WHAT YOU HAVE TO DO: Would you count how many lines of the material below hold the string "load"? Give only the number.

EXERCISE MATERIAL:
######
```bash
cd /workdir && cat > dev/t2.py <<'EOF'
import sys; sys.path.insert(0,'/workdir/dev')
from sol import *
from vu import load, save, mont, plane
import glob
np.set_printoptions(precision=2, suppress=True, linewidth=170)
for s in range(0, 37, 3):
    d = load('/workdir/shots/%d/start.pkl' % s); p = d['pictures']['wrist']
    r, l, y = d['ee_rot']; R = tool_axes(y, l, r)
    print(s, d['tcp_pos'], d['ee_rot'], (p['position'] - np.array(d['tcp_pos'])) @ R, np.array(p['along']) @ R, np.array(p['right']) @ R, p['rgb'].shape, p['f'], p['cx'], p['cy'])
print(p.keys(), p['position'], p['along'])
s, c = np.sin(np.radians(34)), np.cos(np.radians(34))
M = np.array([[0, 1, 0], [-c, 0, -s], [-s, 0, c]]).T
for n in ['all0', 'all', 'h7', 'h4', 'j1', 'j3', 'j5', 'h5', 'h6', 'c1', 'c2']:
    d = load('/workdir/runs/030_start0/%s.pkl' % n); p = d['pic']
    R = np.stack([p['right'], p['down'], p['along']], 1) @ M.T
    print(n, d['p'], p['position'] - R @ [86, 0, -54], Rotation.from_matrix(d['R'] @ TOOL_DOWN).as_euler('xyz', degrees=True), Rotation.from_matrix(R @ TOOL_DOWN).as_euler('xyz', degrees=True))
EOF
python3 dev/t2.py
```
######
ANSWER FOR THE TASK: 3